Peace Light
Iowa Conference Art/Adobe Stock
My favorite Christmas memory from my childhood comes from 1972.
On Christmas Eve, the church my dad served offered Communion to whoever showed up between 4 p.m. and 8 p.m. Families often arrived together or with neighbors, or individuals simply came wanting to take the Sacrament. My dad and his Associate, Dick Wing, would preside through the late afternoon into the evening.
As people gathered, when there were enough to fill the kneeling rails in front, say 20 to 25 people, the ushers would guide people down, and the pastors would say prayers and offer the Communion liturgy. People were served in little cups and small pieces of bread. My mother played the organ the entire time, except during the prayers, the Communion, and the dismissal of those at the rail. She was not the main organist of the church, but she always played for that part of Christmas Eve.
In the heyday of the 60s and 70s, hundreds of people came during those four hours. Then, at 11 p.m., the church held a Christmas Eve service with the large Chancel Choir, its sanctuary full. When midnight arrived, and the service concluded, the bell in the bell tower would be rung — I remember my father letting my brothers and me go to the back of the narthex to pull the rope in the belfry, ringing out that Christmas morning again, miraculously, arrived.
In 1972, the ongoing Vietnam War was a nightmare: boys slightly older than my eldest brother were returning home in body bags, my father was officiating funerals for the children of his parishioners, and our whole family was opposed to the war. My brother was a senior in high school and would soon become eligible for the draft, although he would seek a college deferment. While my parents preached peace, human dignity, and a Jesus who binds us all together, it was a time of controversy and unrest in society concerning Vietnam, civil rights, and the women’s movement. It was a time of change.
Earlier in the afternoon on that Christmas Eve, my brother asked my mother if he could put Christmas lights on the roof of the parsonage before the services at the church began.

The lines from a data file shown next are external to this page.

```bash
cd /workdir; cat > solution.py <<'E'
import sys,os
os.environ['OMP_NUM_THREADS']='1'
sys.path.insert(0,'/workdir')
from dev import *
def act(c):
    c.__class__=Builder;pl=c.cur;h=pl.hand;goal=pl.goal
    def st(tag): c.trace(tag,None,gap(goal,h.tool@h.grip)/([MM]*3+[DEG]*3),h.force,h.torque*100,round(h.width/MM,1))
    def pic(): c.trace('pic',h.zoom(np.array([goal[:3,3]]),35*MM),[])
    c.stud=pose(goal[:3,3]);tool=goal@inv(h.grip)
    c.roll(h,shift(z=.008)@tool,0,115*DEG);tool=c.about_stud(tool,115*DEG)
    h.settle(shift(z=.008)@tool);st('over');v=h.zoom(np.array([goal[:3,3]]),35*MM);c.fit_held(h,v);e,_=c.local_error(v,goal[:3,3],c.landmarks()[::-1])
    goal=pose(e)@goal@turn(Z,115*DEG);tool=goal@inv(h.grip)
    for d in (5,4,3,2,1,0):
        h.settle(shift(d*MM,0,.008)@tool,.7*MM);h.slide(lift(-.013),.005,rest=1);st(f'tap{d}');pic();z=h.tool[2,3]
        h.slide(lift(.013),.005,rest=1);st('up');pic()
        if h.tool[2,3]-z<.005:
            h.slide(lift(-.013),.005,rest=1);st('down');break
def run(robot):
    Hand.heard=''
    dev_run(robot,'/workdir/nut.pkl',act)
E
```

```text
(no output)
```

The parsonage stood across the street from the front doors of the sanctuary, which were slightly elevated on a platform with steps down. In California fashion, the parsonage was a long stucco, single-level home on a double lot that wrapped around the corner. As people came out of the Sanctuary at midnight they would directly face the parsonage. My mother always had a beautiful wreath on the front door and lights around the porch. She told my oldest brother that it would be ok if he put lights up on the roof.
So, as the afternoon wore on into the evening, we could hear him up there running around. When my mother went across the street to play the organ for the Communion services, he said he needed to get a few more lights together. At 6 p.m., he was down from the roof, and my brothers and I went to meet our mom and dad to take Communion together, then we kids returned home. At 8:15 p.m., my mother and father came back to the parsonage, and as was our custom on Christmas Eve, we all opened one present. My father then went back to the church to prepare for the 11 p.m. service. At 10:45, my mother and the rest of us were all getting ready to cross the street for the late service when my oldest brother told my mother that he would just be a little while, that he wanted to check the lights on the roof and turn them on. And so we left without him.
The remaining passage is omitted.